April 19, 2019 - TRA Newswire -

Union Pacific is scaling back construction of its massive Brazos Valley rail yard in Robertson County, Northwest of Houston, a little more than a year after the project broke ground.

Union Pacific initiated Unified Plan 2020 last year which relies on Precision Scheduled Railroading to run fewer but longer trains with less dwell time at rail yards along a route. The $550 million rail yard represented the largest capital investment in a single facility in the company's 155-year history. Brazos Yard was to have the capacity to switch up to 1,300 rail cars per day, making it one of the highest capacity yards on Union Pacific's 23-state network.

While the Brazos Yard will not be decommissioned it will still serve its purpose for classifying trains by flat switching for some regions.

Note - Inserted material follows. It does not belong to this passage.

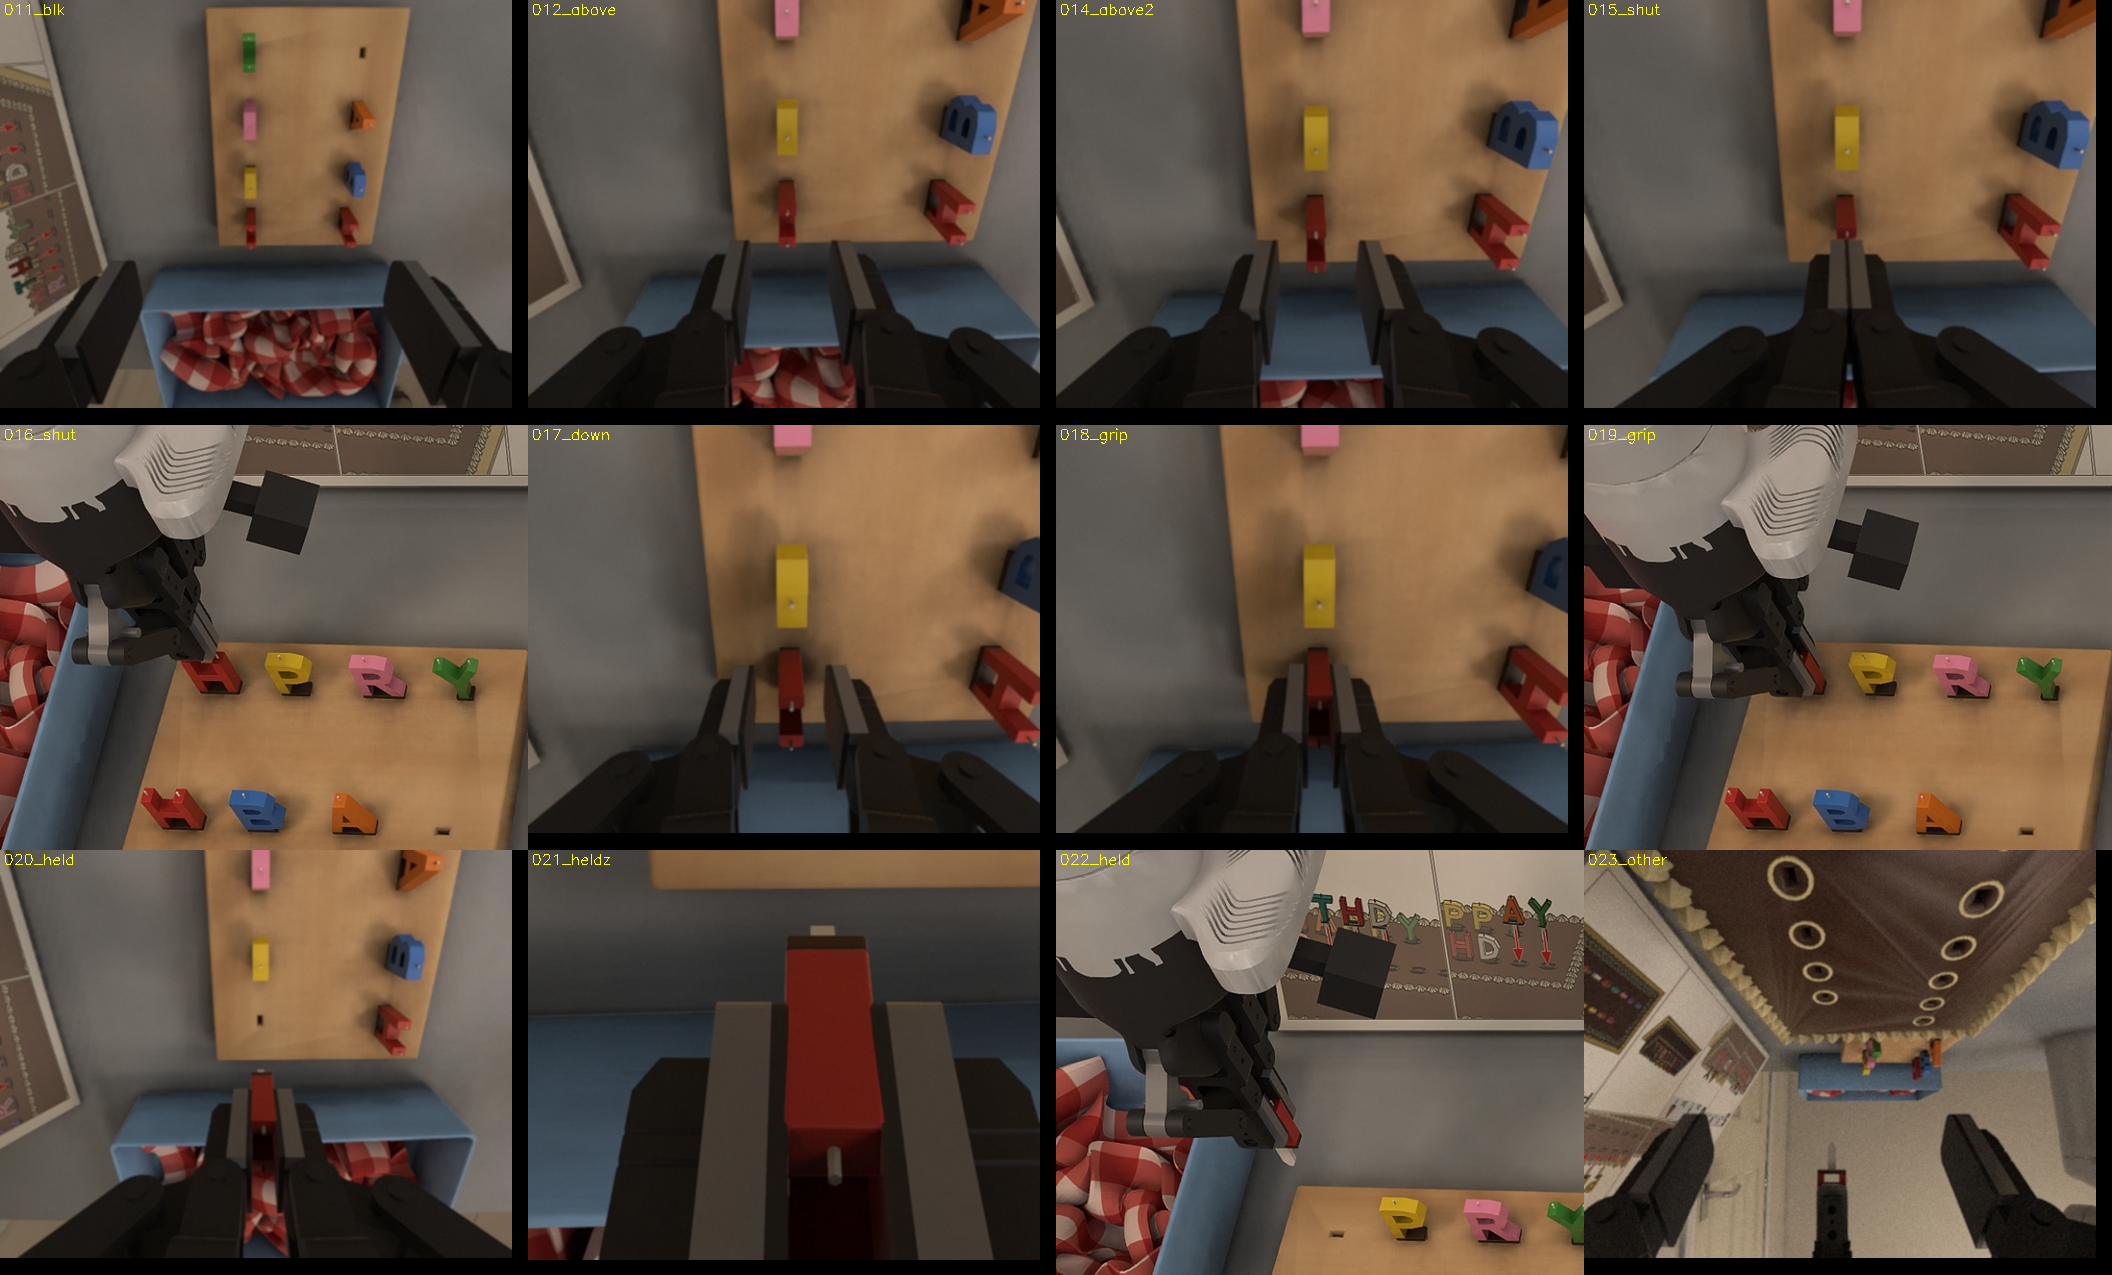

The company had begun building a hump yard in early 2018.  The hump yard was to break down trains into individual cars and then redirect them to different tracks, reassemble the trains and send them to their next destination.

“We didn’t need Brazos as soon as we originally thought we did,” Chief Executive Lance Fritz said in an interview.


Other humps yards are being decommissioned in Oregon and Arkansas, shifting that work to other sites. Flat switching will still occur at those sites.

Unified 2020 is based on an operating model implemented by late railroad executive Hunter Harrison who passed away while leading CSX Corp. Harrison thought that hump yards  were costly and not very efficient as he favored flat switching.



Even with bad weather in the first quarter of 2019 Union Pacific's profits jumped 6% with the average train length up 7%.

Union Pacific's Jim Vena told analysts that productivity is up in the first three months thanks to their Unified 2020 plan. "We're moving more rail cars on the same number of trains."